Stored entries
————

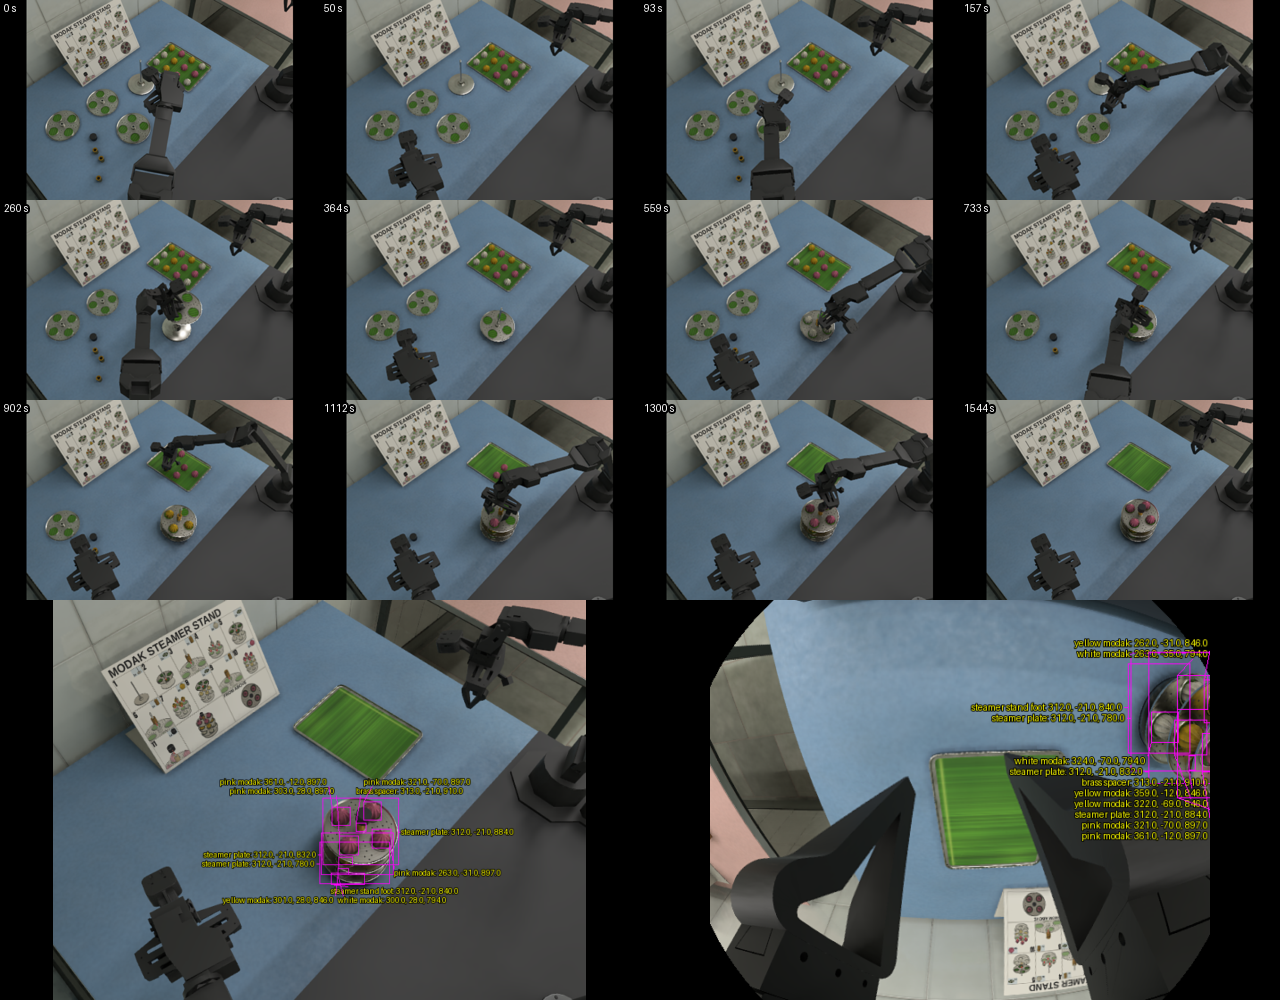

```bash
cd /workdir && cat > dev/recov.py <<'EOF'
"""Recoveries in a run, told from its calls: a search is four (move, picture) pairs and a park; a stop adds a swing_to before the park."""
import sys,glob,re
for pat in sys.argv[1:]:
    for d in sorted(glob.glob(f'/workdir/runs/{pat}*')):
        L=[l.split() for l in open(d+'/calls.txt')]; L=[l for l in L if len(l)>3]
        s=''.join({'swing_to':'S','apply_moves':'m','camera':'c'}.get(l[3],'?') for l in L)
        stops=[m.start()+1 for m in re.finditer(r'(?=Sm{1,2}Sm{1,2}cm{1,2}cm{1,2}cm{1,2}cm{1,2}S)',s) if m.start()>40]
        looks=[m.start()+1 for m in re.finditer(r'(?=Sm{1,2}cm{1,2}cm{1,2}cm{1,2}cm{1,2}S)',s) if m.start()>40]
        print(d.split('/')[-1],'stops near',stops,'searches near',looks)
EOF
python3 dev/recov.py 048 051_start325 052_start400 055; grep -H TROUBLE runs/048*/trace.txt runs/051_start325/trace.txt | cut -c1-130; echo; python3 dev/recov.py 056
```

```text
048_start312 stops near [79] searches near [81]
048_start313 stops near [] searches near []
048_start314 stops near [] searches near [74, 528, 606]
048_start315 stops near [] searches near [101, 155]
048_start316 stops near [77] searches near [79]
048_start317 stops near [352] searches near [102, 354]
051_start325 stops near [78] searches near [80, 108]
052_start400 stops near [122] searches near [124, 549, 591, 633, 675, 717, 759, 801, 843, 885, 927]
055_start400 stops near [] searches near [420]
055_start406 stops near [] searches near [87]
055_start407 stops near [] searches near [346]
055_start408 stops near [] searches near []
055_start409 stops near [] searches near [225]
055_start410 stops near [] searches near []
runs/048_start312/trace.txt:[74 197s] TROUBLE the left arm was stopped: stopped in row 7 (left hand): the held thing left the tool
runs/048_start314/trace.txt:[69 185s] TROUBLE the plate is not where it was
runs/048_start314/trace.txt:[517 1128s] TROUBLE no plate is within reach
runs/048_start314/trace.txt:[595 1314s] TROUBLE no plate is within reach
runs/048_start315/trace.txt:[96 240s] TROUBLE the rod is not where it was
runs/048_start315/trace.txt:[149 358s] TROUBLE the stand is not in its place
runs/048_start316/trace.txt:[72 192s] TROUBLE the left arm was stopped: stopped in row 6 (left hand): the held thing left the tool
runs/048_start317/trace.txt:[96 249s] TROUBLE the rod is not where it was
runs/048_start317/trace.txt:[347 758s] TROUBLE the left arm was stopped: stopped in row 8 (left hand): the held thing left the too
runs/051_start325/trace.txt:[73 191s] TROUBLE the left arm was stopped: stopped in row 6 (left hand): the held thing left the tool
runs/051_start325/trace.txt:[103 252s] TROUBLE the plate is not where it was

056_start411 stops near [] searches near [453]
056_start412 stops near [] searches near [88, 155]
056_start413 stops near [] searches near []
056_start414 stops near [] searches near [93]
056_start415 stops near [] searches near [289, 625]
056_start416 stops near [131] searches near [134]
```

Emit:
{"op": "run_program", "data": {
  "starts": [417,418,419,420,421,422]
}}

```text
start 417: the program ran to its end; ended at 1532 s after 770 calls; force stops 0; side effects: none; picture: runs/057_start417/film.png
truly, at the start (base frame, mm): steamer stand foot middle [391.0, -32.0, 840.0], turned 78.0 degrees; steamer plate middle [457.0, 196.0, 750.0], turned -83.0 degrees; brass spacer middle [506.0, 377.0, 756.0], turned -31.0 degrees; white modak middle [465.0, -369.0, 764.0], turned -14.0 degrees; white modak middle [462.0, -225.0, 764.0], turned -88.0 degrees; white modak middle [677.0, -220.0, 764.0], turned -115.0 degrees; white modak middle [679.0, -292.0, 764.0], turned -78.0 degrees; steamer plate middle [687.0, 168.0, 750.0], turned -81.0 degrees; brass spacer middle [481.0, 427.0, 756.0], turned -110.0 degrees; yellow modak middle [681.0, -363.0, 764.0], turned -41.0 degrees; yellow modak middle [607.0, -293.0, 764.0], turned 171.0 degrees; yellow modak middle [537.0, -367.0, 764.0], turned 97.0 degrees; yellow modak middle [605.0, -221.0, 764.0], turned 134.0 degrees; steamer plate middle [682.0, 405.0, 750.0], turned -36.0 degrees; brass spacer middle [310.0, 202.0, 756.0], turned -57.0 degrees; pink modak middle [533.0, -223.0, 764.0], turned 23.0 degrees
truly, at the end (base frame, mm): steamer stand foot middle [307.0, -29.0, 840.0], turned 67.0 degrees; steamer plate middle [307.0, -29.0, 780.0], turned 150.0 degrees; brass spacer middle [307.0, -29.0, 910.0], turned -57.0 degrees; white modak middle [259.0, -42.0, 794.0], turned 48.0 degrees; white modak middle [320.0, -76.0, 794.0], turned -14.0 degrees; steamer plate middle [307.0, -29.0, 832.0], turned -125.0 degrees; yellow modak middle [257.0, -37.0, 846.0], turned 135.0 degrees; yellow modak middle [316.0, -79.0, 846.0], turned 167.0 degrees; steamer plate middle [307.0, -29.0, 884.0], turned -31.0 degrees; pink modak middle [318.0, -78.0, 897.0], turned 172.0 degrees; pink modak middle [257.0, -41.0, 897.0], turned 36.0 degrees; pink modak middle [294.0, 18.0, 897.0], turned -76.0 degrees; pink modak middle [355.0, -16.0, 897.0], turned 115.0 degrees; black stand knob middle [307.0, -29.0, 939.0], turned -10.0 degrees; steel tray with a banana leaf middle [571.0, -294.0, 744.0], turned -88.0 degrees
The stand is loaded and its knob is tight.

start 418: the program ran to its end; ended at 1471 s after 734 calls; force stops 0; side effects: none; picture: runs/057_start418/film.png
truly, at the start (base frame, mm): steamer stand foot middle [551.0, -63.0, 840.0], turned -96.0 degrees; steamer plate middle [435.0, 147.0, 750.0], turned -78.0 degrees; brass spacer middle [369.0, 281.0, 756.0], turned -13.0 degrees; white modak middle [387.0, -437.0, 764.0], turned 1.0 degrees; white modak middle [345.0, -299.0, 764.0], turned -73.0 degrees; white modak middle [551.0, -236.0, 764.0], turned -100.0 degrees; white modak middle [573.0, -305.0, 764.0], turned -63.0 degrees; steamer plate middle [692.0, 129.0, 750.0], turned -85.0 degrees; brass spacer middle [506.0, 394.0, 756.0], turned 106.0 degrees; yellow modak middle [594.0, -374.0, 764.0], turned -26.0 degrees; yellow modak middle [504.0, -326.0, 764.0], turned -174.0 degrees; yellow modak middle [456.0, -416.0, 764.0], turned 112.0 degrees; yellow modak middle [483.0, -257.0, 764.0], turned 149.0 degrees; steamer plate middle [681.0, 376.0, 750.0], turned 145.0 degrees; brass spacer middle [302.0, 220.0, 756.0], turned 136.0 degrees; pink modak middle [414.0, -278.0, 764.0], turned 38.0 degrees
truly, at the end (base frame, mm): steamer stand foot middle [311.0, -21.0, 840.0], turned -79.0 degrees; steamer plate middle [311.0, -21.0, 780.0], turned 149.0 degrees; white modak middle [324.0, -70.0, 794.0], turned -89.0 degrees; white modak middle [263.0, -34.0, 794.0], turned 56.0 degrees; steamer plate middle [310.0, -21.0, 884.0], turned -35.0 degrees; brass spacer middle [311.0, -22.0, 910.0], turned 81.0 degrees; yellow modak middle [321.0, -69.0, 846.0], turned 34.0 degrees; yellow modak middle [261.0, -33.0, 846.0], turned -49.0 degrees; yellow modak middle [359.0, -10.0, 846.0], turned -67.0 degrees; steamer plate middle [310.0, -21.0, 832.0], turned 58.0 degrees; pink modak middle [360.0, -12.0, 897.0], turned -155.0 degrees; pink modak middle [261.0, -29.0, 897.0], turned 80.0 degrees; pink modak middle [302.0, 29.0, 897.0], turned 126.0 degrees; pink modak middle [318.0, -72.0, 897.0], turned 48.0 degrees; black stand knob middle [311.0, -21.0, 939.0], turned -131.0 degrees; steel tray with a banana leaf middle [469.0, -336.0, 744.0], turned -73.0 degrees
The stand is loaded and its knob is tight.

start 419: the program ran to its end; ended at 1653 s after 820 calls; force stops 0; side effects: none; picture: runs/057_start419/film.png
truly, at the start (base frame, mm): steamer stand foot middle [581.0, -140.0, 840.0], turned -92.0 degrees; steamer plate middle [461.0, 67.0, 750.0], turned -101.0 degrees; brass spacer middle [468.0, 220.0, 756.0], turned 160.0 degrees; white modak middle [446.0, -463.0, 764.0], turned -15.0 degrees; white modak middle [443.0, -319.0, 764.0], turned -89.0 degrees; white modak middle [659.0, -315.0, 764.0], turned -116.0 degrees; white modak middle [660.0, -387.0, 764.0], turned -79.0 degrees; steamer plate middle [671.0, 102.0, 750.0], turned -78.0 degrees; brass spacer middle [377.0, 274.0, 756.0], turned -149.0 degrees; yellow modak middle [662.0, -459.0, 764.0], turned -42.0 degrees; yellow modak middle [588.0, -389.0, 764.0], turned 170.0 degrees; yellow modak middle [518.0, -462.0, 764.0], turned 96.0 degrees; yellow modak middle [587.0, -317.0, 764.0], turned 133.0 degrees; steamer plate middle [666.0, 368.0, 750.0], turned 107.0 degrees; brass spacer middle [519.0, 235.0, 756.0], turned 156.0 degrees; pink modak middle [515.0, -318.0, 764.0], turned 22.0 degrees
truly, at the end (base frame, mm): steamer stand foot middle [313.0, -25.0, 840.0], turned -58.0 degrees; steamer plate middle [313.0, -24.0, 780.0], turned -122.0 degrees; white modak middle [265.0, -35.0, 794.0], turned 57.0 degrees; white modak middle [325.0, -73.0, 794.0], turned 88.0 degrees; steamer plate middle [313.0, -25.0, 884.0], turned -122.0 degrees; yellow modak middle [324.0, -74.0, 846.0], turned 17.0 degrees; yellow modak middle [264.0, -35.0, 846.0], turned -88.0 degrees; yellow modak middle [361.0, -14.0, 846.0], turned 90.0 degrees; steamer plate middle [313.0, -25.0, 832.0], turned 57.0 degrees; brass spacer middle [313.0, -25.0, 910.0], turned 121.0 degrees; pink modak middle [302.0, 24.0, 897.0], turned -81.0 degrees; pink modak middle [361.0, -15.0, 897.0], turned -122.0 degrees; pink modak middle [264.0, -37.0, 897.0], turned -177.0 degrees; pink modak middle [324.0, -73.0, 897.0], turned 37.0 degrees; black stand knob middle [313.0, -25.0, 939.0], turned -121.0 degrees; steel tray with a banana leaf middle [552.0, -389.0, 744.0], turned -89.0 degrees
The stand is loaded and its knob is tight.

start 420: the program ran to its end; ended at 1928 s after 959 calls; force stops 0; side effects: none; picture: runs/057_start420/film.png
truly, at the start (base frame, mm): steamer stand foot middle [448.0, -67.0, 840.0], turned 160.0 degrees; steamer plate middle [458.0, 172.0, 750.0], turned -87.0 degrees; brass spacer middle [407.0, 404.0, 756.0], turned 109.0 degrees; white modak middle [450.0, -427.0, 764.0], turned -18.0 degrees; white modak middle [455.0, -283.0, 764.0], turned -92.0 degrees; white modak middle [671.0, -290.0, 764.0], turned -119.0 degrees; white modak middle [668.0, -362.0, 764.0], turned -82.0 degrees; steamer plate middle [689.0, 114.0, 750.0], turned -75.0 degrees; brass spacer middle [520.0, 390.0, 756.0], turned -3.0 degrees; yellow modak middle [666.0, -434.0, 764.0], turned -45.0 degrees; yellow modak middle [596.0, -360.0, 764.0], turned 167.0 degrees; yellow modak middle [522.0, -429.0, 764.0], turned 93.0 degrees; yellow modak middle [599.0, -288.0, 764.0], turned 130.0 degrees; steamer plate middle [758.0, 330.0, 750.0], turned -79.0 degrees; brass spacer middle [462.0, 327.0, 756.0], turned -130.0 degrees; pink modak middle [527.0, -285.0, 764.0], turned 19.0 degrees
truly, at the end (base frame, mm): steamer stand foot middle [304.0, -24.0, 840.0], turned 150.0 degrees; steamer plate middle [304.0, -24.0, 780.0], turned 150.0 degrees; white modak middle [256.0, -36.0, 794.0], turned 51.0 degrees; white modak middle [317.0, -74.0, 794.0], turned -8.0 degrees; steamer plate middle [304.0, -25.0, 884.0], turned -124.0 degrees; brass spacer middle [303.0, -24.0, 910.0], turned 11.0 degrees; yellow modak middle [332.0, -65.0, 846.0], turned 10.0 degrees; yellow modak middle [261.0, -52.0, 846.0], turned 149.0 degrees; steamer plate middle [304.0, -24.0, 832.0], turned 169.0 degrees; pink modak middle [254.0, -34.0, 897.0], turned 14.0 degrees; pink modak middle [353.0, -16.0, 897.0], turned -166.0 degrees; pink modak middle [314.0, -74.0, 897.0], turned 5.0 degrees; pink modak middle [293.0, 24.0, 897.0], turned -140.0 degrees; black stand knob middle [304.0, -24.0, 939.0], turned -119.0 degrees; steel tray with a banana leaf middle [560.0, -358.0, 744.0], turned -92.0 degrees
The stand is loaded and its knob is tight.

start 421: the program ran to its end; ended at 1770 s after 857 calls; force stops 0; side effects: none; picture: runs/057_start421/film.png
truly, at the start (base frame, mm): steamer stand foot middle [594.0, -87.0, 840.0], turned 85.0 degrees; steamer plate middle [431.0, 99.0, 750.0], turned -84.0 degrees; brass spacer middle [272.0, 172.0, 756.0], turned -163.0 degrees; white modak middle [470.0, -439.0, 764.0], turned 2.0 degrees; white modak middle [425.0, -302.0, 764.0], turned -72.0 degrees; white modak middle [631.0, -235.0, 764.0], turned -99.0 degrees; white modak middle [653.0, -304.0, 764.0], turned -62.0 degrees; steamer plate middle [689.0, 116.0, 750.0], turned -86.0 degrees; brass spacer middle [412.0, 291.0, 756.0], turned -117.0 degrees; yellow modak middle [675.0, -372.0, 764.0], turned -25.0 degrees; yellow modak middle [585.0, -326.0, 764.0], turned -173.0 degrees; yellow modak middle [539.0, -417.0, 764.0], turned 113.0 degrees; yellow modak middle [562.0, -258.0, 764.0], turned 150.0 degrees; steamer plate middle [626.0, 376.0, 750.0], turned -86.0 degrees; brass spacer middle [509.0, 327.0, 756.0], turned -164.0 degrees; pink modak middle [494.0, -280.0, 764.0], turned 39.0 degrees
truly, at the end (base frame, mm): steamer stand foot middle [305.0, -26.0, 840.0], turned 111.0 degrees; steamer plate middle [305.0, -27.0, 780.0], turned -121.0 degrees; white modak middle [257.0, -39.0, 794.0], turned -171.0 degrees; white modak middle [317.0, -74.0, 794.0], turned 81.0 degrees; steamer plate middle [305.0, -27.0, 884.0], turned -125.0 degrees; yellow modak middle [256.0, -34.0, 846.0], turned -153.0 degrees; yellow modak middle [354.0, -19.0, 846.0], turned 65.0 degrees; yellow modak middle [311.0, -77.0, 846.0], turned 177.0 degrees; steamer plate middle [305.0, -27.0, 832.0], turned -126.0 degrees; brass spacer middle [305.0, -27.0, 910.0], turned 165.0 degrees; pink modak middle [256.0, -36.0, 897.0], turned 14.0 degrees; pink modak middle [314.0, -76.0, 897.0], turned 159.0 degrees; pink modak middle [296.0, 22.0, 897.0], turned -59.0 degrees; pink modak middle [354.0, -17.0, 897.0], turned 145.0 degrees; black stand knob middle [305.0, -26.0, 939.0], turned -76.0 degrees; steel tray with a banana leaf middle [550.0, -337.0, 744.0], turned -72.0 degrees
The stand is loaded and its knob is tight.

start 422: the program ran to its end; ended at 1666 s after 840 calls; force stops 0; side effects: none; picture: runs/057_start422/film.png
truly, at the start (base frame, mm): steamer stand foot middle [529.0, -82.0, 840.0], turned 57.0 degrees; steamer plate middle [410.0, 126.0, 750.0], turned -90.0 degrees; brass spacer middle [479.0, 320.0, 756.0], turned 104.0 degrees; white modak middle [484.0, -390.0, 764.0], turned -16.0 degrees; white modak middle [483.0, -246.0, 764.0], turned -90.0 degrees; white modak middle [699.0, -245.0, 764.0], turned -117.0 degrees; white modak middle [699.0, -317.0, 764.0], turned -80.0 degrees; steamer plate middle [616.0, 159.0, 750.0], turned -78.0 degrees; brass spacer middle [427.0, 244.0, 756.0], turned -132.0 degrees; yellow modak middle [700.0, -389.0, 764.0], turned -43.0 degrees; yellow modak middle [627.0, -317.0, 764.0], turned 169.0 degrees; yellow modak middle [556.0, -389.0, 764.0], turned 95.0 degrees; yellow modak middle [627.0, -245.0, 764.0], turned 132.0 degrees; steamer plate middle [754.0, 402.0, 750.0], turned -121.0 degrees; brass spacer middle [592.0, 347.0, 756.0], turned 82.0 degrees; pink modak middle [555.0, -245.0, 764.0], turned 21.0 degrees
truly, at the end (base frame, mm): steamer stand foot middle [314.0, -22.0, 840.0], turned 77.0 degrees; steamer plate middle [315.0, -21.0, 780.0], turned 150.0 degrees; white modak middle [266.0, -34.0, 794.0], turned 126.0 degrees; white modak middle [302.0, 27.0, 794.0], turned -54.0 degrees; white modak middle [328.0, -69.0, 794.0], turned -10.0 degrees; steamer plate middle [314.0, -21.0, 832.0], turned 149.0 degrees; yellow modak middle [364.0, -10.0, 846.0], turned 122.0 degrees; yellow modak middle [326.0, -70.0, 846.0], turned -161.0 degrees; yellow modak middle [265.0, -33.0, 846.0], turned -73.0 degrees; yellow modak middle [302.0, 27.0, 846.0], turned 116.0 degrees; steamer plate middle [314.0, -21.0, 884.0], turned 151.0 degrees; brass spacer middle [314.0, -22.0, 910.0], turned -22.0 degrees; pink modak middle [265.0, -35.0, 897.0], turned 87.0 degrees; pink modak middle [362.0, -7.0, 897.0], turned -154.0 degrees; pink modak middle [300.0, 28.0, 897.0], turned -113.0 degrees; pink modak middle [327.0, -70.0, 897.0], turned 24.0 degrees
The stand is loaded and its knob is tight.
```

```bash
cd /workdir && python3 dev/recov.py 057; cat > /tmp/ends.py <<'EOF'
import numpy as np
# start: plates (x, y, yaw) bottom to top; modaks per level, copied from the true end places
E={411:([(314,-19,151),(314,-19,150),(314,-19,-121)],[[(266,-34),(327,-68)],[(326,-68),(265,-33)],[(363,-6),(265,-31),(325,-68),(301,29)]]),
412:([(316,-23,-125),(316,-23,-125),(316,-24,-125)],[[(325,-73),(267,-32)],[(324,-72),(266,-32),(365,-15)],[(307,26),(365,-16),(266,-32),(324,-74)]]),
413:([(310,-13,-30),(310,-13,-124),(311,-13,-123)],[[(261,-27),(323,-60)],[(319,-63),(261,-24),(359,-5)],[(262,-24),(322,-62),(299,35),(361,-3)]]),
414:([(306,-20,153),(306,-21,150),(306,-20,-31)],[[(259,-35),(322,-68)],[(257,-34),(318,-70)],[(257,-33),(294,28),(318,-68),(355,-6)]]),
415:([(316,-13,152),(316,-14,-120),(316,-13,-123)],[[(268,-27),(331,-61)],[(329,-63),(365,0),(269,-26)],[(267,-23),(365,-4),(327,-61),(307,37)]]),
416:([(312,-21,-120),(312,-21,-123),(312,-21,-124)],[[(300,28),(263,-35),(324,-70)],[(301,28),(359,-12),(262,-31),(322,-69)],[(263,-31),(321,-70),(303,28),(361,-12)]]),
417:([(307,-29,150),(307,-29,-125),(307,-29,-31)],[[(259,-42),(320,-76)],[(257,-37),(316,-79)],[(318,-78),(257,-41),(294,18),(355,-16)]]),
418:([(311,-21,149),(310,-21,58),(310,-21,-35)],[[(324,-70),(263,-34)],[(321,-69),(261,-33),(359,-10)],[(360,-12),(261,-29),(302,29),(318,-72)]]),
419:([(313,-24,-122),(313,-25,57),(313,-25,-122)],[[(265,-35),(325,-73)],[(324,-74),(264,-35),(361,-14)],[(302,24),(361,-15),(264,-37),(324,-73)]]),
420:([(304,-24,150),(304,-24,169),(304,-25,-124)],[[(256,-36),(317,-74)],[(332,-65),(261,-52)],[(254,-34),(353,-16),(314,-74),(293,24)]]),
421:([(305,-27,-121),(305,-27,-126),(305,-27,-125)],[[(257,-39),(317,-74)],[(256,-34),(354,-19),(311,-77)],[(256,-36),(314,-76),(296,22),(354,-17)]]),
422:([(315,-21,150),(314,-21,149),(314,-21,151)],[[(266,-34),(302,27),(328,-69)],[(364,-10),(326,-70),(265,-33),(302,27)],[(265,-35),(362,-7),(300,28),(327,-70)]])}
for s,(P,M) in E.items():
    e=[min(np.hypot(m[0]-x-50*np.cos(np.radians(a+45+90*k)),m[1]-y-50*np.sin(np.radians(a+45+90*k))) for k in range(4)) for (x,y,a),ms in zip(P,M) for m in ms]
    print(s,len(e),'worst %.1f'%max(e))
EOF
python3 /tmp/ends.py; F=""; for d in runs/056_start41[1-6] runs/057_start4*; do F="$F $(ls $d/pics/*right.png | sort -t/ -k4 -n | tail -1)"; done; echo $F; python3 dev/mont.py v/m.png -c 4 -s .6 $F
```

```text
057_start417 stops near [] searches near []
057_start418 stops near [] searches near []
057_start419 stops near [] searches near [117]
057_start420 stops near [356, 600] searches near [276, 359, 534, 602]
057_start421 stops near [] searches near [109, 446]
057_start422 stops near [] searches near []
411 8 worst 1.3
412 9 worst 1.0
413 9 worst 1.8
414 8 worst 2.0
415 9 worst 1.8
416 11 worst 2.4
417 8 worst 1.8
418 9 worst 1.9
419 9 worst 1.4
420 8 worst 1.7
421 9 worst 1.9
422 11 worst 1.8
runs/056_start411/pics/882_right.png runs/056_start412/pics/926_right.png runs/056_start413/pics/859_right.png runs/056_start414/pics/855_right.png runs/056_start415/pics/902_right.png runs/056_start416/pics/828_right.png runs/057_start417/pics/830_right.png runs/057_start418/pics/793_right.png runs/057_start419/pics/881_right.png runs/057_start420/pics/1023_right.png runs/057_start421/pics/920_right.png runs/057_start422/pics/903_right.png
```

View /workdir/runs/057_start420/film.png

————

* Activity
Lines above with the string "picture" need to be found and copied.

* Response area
"""Recoveries in a run, told from its calls: a search is four (move, picture) pairs and a park; a stop adds a swing_to before the park."""
start 417: the program ran to its end; ended at 1532 s after 770 calls; force stops 0; side effects: none; picture: runs/057_start417/film.png
start 418: the program ran to its end; ended at 1471 s after 734 calls; force stops 0; side effects: none; picture: runs/057_start418/film.png
start 419: the program ran to its end; ended at 1653 s after 820 calls; force stops 0; side effects: none; picture: runs/057_start419/film.png
start 420: the program ran to its end; ended at 1928 s after 959 calls; force stops 0; side effects: none; picture: runs/057_start420/film.png
start 421: the program ran to its end; ended at 1770 s after 857 calls; force stops 0; side effects: none; picture: runs/057_start421/film.png
start 422: the program ran to its end; ended at 1666 s after 840 calls; force stops 0; side effects: none; picture: runs/057_start422/film.png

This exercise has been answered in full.